Par François Launaz, Président d’auto-suisse, l’Association des importateurs suisses s’automobiles

Début décembre, auto-suisse a pu annoncer un chiffre historique: «10 329 voitures électriques neuves ont été mises en circulation en Suisse et dans la principauté du Liechtenstein depuis le début de l’année.» Notre communiqué de presse sur la situation actuelle du marché des voitures de tourisme neuves a ainsi annoncé que la barre des cinq chiffres a été franchie pour la première fois en moins d’une année. Il s’agit en effet d’un chiffre impressionnant si l’on considère que la hausse des véhicules purement électriques se monte à plus de 136 % par rapport à l’année précédente. Leur part de marché de 3,7 % ne semble certes pas très élevée, mais après le premier semestre la Suisse s’est classée au 5ème rang mondial – juste derrière la Chine avec 4,0 %. S’y ajoute en outre une part de 1,2 % de voitures hybrides de janvier à novembre. Le succès de la Suisse quant à la mobilité électrique est donc tout à fait respectable.
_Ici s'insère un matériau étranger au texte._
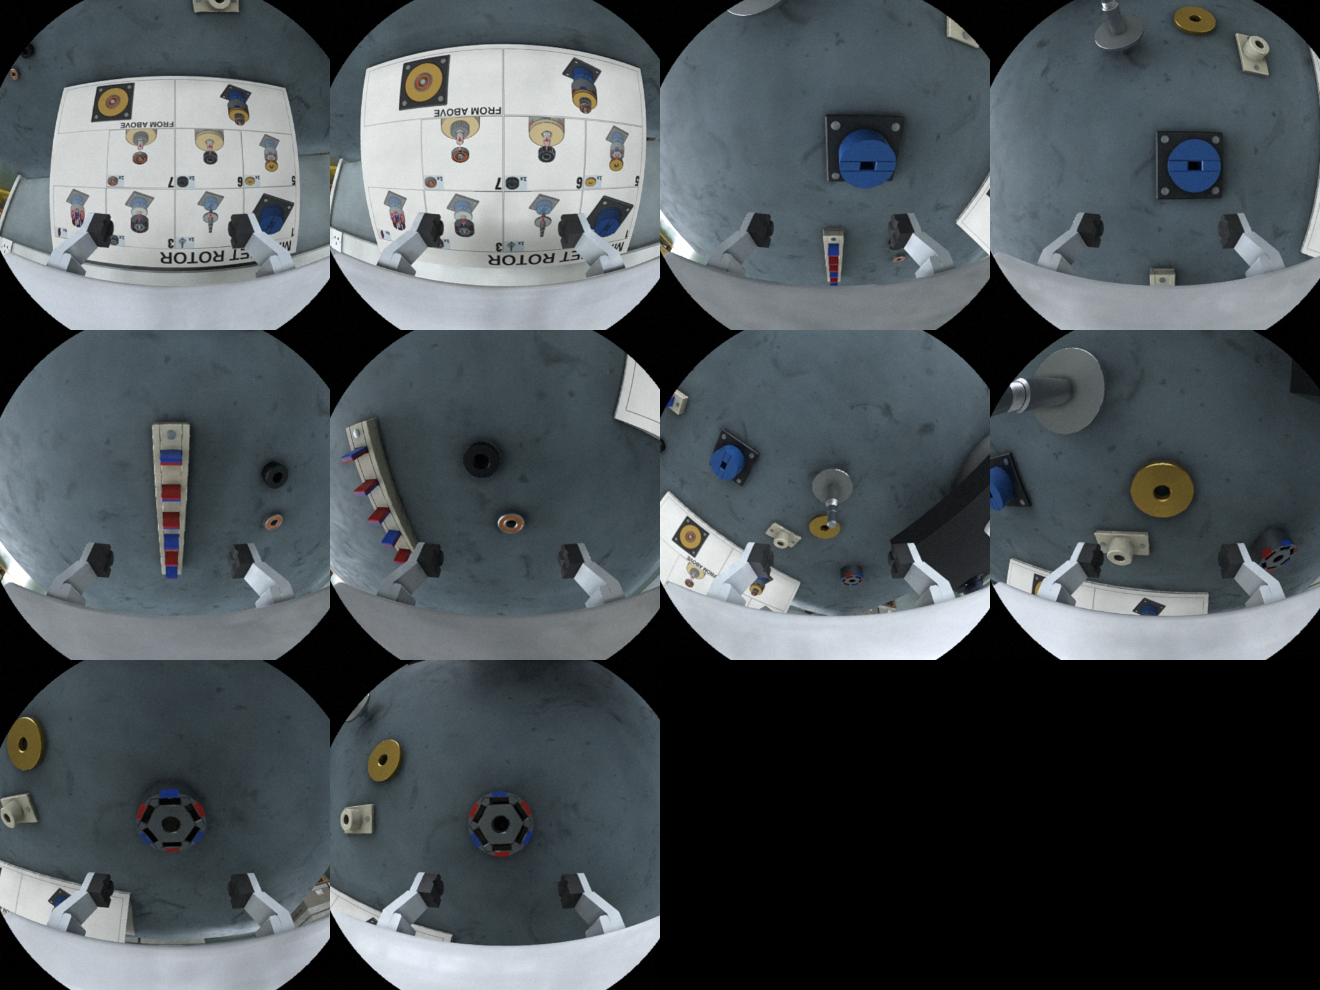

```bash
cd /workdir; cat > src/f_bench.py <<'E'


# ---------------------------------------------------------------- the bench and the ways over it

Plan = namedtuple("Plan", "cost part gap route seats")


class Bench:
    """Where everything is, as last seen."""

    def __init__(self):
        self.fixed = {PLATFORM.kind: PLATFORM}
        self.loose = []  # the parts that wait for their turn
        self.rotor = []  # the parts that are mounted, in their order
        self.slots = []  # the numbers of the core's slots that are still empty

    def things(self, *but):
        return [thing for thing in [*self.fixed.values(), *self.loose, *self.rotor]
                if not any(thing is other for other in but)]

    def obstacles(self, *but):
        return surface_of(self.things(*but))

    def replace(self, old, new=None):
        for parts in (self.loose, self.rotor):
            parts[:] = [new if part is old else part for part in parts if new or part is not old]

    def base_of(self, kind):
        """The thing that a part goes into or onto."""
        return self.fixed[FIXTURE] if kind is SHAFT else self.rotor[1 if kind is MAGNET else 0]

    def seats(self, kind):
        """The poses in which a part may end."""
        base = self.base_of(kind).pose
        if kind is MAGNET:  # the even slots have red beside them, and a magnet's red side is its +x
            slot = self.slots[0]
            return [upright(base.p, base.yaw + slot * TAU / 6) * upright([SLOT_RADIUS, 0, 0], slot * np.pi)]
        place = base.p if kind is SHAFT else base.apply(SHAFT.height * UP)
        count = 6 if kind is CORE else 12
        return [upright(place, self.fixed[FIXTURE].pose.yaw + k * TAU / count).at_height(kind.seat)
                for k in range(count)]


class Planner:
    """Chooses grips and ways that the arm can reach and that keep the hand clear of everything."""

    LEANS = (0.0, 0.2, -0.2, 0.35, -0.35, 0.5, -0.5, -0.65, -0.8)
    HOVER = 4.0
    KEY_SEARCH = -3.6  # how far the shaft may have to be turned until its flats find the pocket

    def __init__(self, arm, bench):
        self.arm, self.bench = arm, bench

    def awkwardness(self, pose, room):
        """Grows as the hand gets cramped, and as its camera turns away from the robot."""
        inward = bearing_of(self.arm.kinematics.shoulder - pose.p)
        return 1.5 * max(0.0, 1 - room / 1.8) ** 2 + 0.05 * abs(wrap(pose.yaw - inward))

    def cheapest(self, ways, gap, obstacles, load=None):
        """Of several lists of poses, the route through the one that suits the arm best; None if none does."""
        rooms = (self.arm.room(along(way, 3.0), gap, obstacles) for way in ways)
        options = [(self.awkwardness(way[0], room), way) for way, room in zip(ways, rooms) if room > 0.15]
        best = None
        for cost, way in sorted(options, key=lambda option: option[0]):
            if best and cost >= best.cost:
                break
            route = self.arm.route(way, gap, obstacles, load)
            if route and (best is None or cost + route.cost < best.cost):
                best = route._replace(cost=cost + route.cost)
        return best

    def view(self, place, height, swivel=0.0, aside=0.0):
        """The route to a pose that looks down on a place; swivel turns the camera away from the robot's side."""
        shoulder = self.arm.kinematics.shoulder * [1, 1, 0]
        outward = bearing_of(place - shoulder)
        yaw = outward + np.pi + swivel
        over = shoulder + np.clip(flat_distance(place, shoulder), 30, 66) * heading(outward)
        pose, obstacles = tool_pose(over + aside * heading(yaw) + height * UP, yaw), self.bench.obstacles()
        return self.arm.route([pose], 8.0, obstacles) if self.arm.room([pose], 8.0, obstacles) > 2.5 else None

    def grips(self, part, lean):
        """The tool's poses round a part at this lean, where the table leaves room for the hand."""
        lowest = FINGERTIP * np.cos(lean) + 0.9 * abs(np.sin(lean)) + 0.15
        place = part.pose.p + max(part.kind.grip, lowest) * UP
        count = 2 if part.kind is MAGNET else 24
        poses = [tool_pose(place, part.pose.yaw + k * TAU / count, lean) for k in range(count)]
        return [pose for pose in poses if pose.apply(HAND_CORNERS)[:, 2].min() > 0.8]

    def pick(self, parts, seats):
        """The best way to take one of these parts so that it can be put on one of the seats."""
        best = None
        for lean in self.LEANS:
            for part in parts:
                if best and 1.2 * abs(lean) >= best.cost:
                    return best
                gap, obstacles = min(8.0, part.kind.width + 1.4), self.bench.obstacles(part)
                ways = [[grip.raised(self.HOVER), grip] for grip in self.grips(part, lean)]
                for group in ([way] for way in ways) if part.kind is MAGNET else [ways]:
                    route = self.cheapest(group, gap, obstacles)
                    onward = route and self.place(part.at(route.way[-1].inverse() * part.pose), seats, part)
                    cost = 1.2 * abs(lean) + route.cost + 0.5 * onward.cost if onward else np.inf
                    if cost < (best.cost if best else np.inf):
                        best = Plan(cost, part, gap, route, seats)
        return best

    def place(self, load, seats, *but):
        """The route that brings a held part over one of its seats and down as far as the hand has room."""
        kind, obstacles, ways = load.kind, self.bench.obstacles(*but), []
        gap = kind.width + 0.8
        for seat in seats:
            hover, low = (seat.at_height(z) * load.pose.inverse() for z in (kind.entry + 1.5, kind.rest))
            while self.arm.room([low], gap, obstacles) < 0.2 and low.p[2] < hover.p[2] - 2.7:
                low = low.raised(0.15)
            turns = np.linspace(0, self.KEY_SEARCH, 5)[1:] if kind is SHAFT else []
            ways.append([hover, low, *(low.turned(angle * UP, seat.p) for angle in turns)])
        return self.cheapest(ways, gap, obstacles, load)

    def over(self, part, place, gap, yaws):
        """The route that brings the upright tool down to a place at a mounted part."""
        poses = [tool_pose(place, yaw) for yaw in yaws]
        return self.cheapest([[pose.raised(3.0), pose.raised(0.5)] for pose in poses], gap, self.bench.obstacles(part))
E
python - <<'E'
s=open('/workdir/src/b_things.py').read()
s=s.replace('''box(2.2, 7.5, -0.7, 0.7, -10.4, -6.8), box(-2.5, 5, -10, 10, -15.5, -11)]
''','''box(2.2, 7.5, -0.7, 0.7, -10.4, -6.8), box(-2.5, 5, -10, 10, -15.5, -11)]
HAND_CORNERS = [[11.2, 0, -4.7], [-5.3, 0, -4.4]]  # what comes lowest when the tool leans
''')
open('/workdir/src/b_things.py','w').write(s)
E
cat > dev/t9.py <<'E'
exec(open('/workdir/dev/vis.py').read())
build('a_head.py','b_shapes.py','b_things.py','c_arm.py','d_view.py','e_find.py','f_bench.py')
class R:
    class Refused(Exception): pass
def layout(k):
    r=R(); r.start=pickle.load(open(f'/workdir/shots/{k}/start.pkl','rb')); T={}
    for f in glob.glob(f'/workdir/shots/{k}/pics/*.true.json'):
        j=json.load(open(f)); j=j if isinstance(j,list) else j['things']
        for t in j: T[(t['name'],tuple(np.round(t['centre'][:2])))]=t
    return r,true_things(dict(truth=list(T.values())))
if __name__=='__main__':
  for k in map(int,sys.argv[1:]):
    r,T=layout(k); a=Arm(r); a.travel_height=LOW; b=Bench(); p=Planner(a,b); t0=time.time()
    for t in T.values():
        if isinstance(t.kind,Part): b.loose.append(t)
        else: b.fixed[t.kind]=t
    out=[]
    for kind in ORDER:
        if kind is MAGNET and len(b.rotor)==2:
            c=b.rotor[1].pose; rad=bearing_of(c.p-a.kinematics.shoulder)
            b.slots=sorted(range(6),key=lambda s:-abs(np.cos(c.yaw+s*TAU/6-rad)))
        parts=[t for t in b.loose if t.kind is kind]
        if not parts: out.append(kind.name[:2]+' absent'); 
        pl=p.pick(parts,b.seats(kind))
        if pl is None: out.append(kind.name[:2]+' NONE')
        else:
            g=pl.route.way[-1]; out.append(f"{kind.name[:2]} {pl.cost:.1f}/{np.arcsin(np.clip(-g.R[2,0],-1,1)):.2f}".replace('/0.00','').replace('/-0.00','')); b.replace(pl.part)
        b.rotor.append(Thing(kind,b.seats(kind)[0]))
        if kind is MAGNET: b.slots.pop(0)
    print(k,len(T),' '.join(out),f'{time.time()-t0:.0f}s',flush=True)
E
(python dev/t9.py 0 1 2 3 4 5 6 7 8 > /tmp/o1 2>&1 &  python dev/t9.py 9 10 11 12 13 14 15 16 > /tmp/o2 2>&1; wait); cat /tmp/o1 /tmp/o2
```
La poursuite du développement

Ce qui nous intéresse évidemment encore plus, c’est le regard vers l’avenir. Au vu des objectifs nettement plus stricts en matière de CO2 entrant en vigueur dans l’Union européenne et en Suisse dans quelques semaines, c’est-à-dire au 1er janvier 2020, la poursuite du développement revêt une importance cruciale. Afin de nous rapprocher le plus possible de la valeur cible de 95 grammes de CO2 par kilomètre pour les voitures de tourisme, nous estimons qu’au cours de l’année prochaine les voitures «enfichables» (voitures électriques et hybrides rechargeables réunies) devront atteindre une part de marché de dix pour cent. C’est la raison pour laquelle en février 2018, auto-suisse s’est fixé l’objectif «10/20». Notre hypothèse initiale d’une répartition égale des dix points de pourcentage entre les modèles électriques et les hybrides plug-in semble toutefois, si l’on considère les chiffres de 2019, se déplacer en faveur des voitures électriques.

Trois raisons

Mais pourquoi la mobilité électrique a-t-elle connu un succès (relativement) important en Suisse? Outre le plaisir de la conduite électrique, je vois trois raisons, qui pourront d’ailleurs aussi contribuer à la poursuite du développement:

  1. Pouvoir d’achat: les voitures électriques sont (encore) plus chères à l’achat que les modèles avec moteur à combustion. La principauté du Liechtenstein et la Suisse étant toutefois en tête en termes de pouvoir d’achat en Europe, les prix y sont plus accessibles aux consommateurs. Comme les frais d’entretien sont plus faibles pour les véhicules électriques, une partie du coût supplémentaire peut être amortie par la suite.
  2. Autonomie : de Saint-Gall à Genève sans recharger la batterie? C’est possible avec les voitures électriques modernes. En Suisse, les distances parcourues sont en général plutôt courtes, sans parler de la distance quotidienne moyenne parcourue par les pendulaires de 15 kilomètres. Chez nos voisins en Allemagne, en France ou en Italie, les distances entre les métropoles et les régions sont beaucoup plus grandes.
  3. Réseau de bornes de recharge: jusqu’à présent, la Suisse a fait du bon travail dans la mise en place d’une infrastructure de recharge publique. Pays de transit, nous avons toutefois aussi profité de la mise en place d’installations de recharge rapide sur les autoroutes. Il est maintenant possible de charger rapidement un véhicule aupà chaque restoroute entre Zurich et Berne, et plusieurs aires de repos s’y ajouteront bientôt. Ainsi, même si la batterie est vide, aucun risque de ne pas arriver à destination.
 Challenges

En tant que nouveau conducteur de voiture électrique (mon véhicule actuel est l’un des 10 000 mentionnés ci-avant), je peux vous confirmer que le dernier point notamment est crucial pour la pénétration du marché. Chaque batterie est vide à un moment ou à un autre, et il est alors essentiel où et à quelle vitesse elle peut être rechargée. Nous devons nous accrocher et continuer à investir dans ce domaine, si nous voulons que la mobilité électrique devienne un phénomène de masse; car au niveau de l’effectif de véhicules, nous sommes encore loin d’atteindre un pour cent. Une autre entrave réside dans le manque de soutien de la part de la Confédération; quelques cantons sont heureusement déjà montés au créneau (Thurgovie, Tessin, Bâle-Ville, Valais). Le problème du rechargement à domicile doit également être résolu pour tous les utilisateurs … une autre expérience que j’ai faite personnellement. Si nous arrivons à créer ces bases, je ne m’inquièterai pas de ne pas atteindre notre objectif «10/20». Je me réjouis d’une année 2020 extrêmement intéressante.